董陵溪的住處裡發現三個竊聽器。分彆在浴室、臥室、書房。這讓董陵溪嚇得夠嗆。
因為,這隻能說明一件事,她身邊由昭世集團給她配備的保安團隊形同虛設。
昭世集團目前還在被法國輿論的圍毆之中,各大報紙,包括油管、推特、臉書上群情激奮,一個中資企業掌握著我們法蘭西大量的奢侈品品牌,豈有此理?雖然我們習慣投降,但我們法蘭西不要麵子的嗎?
但是,局勢還沒到要法國政府下手的地步。所以高概率不是法國的“情報總署”在董陵溪住處安放的監聽器。而應該是昭世集團內部的安保人員。
那麼,這個幕後指揮者,很有可能便是昭世集團的卡爾貝爾曼。
井高很早就懷疑這位職業經理人有問題,對他不夠忠誠。因為,他是聽董陵溪彙報,才知道昭世集團如今所遭遇的困境是集團在背後的打壓。
試想。作為一家估值400億的奢侈品集團的、、執掌著這麼一家大企業,卡爾貝爾曼能不知道這背後的曲折嗎?不要說這個級彆的企業的在法國是個無權無勢,是一個沒有任何消息渠道的人?那是在侮辱他人的智商。
那麼,卡爾貝爾曼為什麼沒有在內部郵件裡向他彙報?
來到巴黎的第一晚,注定是鬨騰的。倒時差的倒時差,搞飯吃的搞飯吃。井高和鄭老師聊完,到董陵溪的彆墅裡見她。

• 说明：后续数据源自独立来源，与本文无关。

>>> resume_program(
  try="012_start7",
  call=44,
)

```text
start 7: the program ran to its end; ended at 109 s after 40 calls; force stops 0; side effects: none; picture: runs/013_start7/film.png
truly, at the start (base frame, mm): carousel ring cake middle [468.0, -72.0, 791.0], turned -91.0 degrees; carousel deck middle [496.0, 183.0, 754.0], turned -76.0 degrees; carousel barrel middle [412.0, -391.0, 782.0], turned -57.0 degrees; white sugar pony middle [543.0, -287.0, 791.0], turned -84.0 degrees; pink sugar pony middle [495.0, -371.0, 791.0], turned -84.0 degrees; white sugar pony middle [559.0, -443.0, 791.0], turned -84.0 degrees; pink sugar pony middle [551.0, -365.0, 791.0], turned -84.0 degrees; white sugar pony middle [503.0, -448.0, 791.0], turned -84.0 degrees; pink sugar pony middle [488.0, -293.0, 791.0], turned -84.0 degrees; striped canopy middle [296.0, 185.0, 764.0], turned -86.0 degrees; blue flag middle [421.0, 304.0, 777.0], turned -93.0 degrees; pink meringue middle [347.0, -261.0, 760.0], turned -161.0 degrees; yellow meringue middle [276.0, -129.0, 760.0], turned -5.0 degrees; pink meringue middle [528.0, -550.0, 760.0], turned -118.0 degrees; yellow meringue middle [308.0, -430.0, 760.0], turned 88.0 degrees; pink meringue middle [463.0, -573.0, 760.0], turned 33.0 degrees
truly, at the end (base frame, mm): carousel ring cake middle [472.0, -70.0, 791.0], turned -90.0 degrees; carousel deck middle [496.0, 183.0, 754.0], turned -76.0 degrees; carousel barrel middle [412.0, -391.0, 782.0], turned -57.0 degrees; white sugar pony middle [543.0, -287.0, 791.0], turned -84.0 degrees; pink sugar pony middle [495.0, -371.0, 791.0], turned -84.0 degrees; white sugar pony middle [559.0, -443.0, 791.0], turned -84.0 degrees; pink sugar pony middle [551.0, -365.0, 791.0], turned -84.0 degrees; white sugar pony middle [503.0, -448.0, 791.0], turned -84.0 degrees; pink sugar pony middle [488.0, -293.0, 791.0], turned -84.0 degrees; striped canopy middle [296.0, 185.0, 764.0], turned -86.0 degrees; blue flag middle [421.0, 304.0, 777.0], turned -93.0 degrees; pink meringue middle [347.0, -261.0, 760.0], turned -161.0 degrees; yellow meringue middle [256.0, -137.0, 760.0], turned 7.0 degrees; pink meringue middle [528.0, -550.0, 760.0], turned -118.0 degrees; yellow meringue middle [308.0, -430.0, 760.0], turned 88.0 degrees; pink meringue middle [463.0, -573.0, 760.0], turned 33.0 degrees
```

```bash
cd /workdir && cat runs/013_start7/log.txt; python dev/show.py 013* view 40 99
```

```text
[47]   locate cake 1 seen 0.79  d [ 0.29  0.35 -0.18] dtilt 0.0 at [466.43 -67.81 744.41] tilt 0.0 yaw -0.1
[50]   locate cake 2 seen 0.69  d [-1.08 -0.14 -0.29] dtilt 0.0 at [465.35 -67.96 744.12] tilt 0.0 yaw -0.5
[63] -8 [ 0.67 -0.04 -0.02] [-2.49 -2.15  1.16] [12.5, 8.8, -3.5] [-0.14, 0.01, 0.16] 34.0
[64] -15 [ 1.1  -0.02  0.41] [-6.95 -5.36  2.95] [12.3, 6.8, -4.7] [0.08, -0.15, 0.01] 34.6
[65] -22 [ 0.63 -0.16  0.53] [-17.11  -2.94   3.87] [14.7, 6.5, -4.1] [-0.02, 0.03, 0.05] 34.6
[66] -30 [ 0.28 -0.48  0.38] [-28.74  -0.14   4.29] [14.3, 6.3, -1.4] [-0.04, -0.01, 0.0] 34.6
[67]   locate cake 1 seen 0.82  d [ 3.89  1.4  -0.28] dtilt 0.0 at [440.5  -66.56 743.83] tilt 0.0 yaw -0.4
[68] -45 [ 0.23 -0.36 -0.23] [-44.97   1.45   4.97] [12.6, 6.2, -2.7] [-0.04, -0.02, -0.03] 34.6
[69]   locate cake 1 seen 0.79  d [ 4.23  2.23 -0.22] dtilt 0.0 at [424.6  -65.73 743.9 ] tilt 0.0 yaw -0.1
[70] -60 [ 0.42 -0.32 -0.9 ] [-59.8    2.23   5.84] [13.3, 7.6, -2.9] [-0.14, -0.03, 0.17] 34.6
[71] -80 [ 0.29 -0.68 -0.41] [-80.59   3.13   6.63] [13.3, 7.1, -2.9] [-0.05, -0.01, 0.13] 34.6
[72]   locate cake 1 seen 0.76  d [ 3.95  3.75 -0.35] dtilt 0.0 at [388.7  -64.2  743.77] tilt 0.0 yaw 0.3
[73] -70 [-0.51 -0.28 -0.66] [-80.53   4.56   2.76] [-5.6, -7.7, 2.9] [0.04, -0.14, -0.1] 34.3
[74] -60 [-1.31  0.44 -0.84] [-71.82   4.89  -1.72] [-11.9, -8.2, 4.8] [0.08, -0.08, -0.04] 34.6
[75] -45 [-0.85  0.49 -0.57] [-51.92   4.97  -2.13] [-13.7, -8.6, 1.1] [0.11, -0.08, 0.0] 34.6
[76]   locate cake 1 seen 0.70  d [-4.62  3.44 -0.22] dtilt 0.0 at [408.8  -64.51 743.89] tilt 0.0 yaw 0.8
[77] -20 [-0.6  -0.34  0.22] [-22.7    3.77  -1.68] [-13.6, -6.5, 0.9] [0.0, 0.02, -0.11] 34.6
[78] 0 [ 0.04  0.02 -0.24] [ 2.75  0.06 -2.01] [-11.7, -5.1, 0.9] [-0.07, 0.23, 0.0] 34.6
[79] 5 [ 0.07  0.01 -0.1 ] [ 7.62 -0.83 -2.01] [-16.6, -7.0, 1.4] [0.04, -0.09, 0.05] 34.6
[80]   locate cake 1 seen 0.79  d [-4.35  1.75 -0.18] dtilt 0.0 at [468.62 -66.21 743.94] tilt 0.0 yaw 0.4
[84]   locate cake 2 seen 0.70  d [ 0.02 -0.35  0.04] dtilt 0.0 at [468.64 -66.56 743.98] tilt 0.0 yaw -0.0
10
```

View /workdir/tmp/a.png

“井總!”董陵溪心情有點忐忑,第一,她不知道她有沒有工作上的把柄給人抓住。第二,她不知道她平常的生活有沒有被人窺視。這是身為大美人的自覺。能裝竊聽器,誰知道有沒有裝過針孔攝像頭?而且裝在浴室、臥室這樣的地方,她有沒有比較敏感的視頻或者照片落到其他人手中呢?
這讓她很糟心。
“陵溪,我讓軍子調一個女保鏢貼身保護你。昭世集團的保鏢暫時先不用。要審查一下。”井高坐在董陵溪彆墅的二樓的客廳裡,感受五月下旬巴黎深夜裡的寒冷,輕聲說道。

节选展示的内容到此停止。